A confirmar a tendência, nos Estados Unidos da América, por exemplo, segundo dados da American Society of Plastic Surgeons de 2017, foram feitos mais de 7 milhões de injeções de botox e quase 3 milhões de preenchimentos faciais. De acordo com o mesmo relatório anual sobre as intervenções estéticas, o número de mulheres americanas com idades entre os 19 e os 34 anos a realizar procedimentos estéticos não invasivos aumentou 41%.

Também em Portugal, “as pessoas mais novas procuram cada vez mais” este tipo de intervenções e pelas razões mais variadas. Segundo Francisco Ibérico Nogueira, cirurgião plástico que esteve presente no congresso de Paris, os portugueses procuram alterar o contorno dos lábios, por exemplo, ou até mesmo as maçãs do rosto. “Hoje em dia há uma pequena cirurgia que as raparigas procuram muito: a bichectomia.
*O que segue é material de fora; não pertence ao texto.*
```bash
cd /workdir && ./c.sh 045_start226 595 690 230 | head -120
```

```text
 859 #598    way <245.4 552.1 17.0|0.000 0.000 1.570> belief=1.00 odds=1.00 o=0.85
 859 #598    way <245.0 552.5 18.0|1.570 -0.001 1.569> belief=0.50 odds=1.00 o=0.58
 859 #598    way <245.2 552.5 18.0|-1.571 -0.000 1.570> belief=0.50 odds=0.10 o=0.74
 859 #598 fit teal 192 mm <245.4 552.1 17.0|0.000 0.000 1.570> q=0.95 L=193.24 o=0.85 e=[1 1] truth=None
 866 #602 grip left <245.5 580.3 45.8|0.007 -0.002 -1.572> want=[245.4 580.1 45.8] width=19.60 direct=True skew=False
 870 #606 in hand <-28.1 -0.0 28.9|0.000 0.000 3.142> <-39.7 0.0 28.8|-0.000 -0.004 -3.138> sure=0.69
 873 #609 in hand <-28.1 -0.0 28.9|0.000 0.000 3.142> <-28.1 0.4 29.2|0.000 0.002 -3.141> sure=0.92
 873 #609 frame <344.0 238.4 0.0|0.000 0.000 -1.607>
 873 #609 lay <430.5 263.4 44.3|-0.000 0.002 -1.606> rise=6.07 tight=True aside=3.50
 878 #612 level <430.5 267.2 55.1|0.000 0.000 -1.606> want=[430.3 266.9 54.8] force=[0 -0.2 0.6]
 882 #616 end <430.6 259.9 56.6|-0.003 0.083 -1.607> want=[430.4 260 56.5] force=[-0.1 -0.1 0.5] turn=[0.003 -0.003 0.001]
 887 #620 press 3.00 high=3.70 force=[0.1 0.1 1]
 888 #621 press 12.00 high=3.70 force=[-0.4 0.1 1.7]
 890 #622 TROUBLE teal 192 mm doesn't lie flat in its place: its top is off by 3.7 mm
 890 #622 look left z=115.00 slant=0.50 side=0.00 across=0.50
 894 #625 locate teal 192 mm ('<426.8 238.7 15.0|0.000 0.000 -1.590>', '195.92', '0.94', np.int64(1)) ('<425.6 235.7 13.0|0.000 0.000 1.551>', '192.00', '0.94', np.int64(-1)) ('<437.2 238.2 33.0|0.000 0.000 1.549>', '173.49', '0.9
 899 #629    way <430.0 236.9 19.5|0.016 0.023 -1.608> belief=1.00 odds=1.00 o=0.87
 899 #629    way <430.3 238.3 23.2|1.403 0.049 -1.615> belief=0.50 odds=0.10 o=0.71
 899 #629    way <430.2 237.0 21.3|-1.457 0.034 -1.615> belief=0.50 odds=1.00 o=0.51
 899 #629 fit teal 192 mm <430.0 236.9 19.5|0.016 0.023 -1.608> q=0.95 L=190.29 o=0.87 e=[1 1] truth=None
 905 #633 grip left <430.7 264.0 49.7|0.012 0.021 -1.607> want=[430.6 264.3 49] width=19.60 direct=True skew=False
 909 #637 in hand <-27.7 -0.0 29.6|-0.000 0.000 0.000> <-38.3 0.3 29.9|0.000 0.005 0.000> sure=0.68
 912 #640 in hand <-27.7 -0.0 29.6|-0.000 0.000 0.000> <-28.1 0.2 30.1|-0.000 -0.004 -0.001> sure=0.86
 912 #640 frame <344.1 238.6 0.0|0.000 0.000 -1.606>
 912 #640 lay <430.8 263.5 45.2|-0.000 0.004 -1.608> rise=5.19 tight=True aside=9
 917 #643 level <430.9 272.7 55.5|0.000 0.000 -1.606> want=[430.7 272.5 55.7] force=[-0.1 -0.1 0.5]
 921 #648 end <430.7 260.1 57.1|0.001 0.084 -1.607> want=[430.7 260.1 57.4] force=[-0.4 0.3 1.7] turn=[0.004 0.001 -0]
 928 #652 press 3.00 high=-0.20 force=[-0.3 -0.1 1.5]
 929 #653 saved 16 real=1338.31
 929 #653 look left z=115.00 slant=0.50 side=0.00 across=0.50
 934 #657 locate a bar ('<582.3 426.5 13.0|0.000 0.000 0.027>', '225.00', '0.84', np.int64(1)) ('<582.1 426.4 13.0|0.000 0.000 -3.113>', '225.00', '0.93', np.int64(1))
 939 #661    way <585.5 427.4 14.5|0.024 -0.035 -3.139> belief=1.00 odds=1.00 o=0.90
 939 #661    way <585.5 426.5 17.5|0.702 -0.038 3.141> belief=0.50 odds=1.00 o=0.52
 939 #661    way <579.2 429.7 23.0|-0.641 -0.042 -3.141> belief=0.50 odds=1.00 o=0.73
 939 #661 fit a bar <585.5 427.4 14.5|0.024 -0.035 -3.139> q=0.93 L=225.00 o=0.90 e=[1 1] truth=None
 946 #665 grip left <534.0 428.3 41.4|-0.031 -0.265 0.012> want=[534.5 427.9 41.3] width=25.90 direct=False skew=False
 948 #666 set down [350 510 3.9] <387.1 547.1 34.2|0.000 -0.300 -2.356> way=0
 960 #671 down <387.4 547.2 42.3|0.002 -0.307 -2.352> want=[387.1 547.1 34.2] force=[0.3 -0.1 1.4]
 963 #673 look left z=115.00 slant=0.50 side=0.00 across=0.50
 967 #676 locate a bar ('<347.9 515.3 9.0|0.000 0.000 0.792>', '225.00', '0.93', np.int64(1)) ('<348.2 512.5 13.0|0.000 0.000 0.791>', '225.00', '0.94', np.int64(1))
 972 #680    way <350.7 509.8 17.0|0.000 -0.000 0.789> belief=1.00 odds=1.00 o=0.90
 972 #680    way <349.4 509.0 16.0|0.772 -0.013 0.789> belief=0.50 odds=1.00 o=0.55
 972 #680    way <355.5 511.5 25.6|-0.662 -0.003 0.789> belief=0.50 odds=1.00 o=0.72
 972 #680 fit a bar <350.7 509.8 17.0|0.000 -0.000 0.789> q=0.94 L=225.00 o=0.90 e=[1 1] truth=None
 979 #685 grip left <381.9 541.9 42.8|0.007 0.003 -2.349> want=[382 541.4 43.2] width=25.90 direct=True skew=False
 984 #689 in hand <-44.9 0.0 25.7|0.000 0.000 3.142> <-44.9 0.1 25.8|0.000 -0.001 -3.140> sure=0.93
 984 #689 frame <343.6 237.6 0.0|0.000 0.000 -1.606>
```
Esta faz com que a face fique um pouco mais cavada”, partilha o médico, com 40 anos de experiência na área da estética.

Ainda no capítulo das intervenções mais requisitadas, em França são as injeções de ácido hialurónico, as de botox e os peelings. Estes métodos, não invasivos, permitem aumentar o volume de algumas áreas do rosto – lábios ou maçãs do rosto, por exemplo -, corrigir imperfeições na pele ou retardar o envelhecimento da mesma. Segundo o jornal francês, as intervenções demoram cerca de 30 minutos e podem chegar aos 300 euros.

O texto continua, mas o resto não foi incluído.